Looking for help with a V8 Fj60 conversion (1 Viewer)

This site may earn a commission from merchant affiliate
links, including eBay, Amazon, Skimlinks, and others.

Joined
Jan 3, 2005
Threads
3
Messages
27
Location
Upstate SC
I recently acquired a V8 FJ60 with a chevy 350 conversion, and I am looking for the right board to post tech issues. Is this it or does anyone know of a better one? As popular as the conversion is I was hoping for a board dedicated to it.

Right now I'm having some trouble with a clutch hydraulics issue. I'm still trying to decide what parts I have, but it really looks like a Toyota master with a Chevy slave... Is this the right place to post?

Thanks,
Christine
 
here, or the 60/62 60/62 tech board here,

But do you know what conversion kit has been used?

and can you upload some pics of what you have if not to this thread?

Normally, an adjustable push rod can solve the noirmal issue, unless the cause is like V8 hilux conversion, where the exhaust runs to close to the slave .
 
It seems we have a stock Chevy bell housing with some sort of adaptor that appears homemade. The problem is, I’m not exactly sure what’s going on inside the bell housing.

The clutch starts to engage near the floor and finishes way too high.
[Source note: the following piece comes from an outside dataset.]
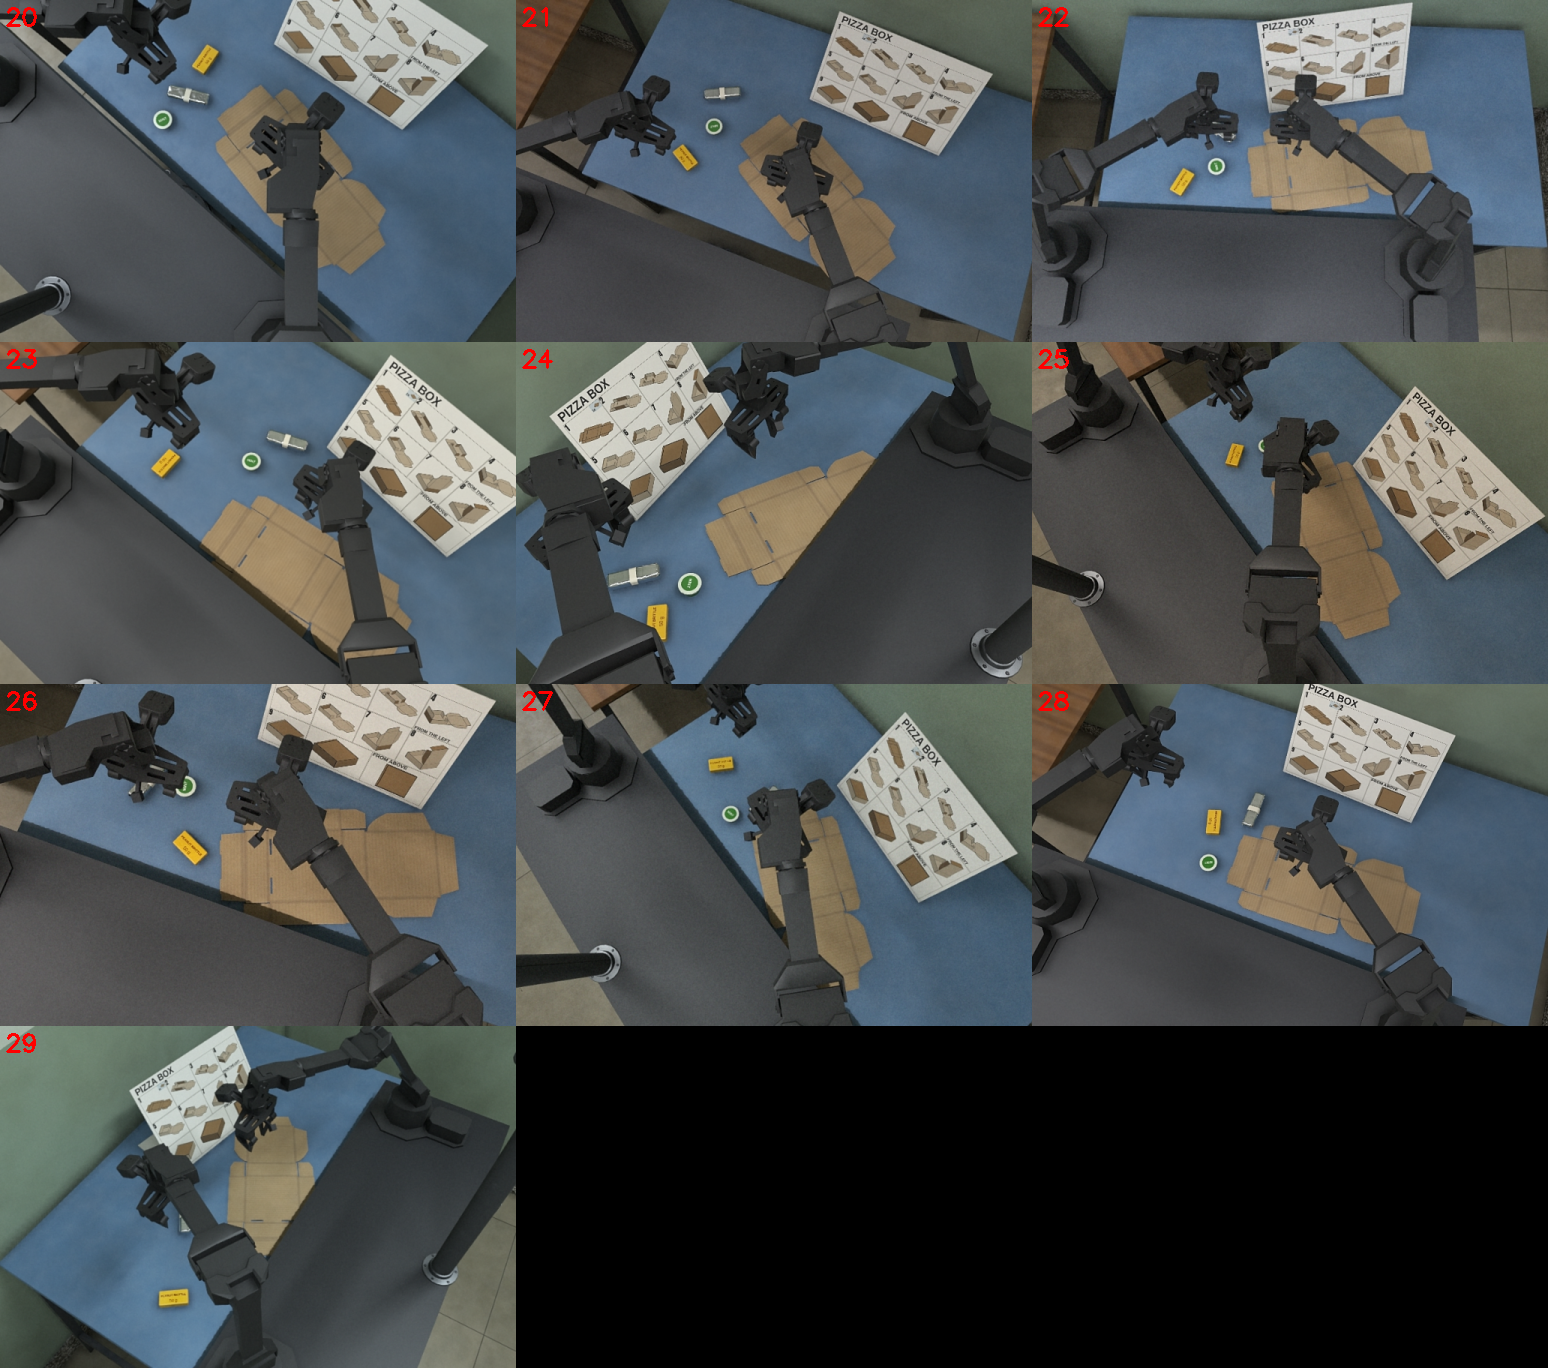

The pedal travel is definitely wrong. It looks like a Toyota master with a Chevy slave (not sure about this). The slave push rod looks cobbled together, like it’s cut and welded. Possibly to avoid the exhaust, I can’t remember. Any suggestion on how to identify the slave as stock or not?

I’m thinking if we do have a Toyota master with a Chevy slave the master diameter might be too small to push the slave to the right depth, and a Toyota slave might not have enough travel for whatever the heck is going on inside our mystery bell housing. I’m really not sure of the clutch or pressure plate specifics.

I’ll try to get some pictures tomorrow when it’s light out.
 
toyota slaves are usually small diameter, either 3/4 or 7/8 bore, and will have more travel than some GM ones...but that DOES vary.....

Pics will help a ton, seeing the parts will help ID them
 
WOW.....

Im a little lost for words after looking at the boogerweld adaptor set up......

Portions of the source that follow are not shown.